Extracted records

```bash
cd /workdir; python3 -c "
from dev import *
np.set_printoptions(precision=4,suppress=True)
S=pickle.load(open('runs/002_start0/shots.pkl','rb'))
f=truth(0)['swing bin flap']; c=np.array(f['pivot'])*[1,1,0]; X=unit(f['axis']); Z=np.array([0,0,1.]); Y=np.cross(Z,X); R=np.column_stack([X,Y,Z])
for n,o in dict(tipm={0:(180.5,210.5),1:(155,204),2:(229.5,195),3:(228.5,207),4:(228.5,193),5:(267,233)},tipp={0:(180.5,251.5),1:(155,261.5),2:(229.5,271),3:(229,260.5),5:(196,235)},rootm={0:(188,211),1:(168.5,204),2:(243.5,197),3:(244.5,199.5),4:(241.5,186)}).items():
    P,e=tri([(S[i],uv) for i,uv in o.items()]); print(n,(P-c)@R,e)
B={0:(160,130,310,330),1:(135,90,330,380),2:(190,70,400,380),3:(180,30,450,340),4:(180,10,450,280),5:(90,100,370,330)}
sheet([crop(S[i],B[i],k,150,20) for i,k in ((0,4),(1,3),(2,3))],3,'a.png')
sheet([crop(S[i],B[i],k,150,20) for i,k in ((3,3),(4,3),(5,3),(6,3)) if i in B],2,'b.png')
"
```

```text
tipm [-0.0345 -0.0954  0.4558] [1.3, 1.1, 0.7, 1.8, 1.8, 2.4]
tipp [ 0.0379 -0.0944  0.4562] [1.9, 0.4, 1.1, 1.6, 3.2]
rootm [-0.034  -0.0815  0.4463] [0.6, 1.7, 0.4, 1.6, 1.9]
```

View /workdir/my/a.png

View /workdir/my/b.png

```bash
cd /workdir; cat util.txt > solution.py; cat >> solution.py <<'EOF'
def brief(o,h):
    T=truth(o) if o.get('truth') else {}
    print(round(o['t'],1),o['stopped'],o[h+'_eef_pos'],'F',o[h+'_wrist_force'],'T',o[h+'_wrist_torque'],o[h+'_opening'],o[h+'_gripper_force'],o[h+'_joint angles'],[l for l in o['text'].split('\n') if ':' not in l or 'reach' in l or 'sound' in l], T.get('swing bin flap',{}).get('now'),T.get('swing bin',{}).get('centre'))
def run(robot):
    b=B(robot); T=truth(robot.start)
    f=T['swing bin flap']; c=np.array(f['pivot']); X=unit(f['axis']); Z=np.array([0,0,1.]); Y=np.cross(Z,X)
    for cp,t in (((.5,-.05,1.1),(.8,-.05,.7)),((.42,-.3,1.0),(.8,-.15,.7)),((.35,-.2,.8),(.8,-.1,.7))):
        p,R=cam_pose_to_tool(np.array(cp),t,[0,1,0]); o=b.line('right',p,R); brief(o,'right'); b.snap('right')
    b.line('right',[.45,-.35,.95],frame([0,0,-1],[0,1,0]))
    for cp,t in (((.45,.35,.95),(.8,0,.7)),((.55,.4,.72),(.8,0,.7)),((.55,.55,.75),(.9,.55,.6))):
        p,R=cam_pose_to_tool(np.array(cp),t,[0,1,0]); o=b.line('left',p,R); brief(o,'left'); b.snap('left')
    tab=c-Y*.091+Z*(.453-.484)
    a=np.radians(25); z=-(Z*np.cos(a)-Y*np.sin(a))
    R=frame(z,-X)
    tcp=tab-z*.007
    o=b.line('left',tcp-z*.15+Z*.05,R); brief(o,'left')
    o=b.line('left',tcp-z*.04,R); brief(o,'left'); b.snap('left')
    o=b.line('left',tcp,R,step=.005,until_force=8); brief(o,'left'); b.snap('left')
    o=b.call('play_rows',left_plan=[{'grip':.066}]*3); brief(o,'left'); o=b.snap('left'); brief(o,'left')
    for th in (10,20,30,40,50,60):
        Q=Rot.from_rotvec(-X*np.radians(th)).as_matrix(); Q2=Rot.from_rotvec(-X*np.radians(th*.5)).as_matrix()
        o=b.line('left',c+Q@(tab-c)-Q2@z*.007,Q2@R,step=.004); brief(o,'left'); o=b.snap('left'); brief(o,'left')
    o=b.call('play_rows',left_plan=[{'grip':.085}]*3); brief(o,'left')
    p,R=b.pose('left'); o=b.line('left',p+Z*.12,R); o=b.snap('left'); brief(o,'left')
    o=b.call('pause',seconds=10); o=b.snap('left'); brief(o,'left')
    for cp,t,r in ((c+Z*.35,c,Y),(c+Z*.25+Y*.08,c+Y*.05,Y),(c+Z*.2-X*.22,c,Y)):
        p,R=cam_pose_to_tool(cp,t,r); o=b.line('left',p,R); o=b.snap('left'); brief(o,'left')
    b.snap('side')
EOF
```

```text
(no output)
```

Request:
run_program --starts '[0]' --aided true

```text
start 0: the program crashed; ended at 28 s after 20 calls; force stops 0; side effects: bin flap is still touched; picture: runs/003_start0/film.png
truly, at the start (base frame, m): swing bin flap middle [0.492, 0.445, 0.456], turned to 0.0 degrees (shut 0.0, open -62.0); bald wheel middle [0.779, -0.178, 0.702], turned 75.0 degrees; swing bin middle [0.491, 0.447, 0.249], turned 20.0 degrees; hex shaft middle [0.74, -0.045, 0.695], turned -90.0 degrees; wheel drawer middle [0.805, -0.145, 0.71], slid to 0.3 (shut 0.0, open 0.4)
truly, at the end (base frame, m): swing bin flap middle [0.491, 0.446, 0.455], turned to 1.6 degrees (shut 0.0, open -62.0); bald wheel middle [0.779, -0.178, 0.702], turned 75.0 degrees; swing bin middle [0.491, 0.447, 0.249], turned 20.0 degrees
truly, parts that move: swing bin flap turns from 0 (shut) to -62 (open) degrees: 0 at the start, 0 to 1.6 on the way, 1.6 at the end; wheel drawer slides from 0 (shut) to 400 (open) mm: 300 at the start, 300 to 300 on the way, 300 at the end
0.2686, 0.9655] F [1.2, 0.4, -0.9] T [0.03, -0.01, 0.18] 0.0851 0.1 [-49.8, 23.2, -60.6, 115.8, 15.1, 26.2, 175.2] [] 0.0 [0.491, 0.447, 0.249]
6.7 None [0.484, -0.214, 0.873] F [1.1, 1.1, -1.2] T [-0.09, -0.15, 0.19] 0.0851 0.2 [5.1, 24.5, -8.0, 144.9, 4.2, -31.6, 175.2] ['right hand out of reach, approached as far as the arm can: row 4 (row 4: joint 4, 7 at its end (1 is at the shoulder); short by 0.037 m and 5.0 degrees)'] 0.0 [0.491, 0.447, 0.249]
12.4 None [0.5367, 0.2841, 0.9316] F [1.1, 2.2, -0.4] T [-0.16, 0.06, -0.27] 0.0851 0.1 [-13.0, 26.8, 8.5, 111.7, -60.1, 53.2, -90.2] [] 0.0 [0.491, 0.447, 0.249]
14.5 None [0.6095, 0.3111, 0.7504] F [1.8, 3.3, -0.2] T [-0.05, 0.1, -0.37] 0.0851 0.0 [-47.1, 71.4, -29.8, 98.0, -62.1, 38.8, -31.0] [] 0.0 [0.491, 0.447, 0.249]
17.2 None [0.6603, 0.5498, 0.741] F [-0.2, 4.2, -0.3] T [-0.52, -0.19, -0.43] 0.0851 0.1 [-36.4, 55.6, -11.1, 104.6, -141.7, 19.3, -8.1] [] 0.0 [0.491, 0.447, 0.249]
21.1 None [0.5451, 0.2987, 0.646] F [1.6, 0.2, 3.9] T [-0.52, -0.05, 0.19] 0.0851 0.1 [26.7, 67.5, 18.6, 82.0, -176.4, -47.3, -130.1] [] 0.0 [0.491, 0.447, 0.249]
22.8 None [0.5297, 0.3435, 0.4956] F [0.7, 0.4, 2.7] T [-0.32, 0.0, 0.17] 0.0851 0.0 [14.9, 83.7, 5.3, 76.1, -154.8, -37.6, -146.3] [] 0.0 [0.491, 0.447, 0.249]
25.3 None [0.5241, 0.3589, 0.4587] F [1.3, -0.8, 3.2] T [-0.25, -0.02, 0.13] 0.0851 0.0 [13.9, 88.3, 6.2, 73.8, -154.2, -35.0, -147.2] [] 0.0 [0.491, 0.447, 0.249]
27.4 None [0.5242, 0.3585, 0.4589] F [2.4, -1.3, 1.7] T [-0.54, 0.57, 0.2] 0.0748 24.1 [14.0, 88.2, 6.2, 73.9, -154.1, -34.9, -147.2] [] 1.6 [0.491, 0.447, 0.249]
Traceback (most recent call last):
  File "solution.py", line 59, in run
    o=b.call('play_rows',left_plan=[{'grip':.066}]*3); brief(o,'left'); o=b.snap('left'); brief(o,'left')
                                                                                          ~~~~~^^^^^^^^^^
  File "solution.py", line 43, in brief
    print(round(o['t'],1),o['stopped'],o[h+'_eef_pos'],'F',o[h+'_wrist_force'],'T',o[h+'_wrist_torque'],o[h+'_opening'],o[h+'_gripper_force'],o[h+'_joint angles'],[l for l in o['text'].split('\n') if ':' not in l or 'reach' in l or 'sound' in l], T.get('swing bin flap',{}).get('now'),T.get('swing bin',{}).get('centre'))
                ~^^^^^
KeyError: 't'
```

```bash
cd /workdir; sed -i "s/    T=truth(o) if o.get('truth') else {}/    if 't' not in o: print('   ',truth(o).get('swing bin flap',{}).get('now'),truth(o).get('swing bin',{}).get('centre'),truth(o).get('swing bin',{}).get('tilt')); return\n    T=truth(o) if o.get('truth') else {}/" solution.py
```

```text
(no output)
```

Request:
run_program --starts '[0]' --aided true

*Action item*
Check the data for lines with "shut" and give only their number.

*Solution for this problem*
3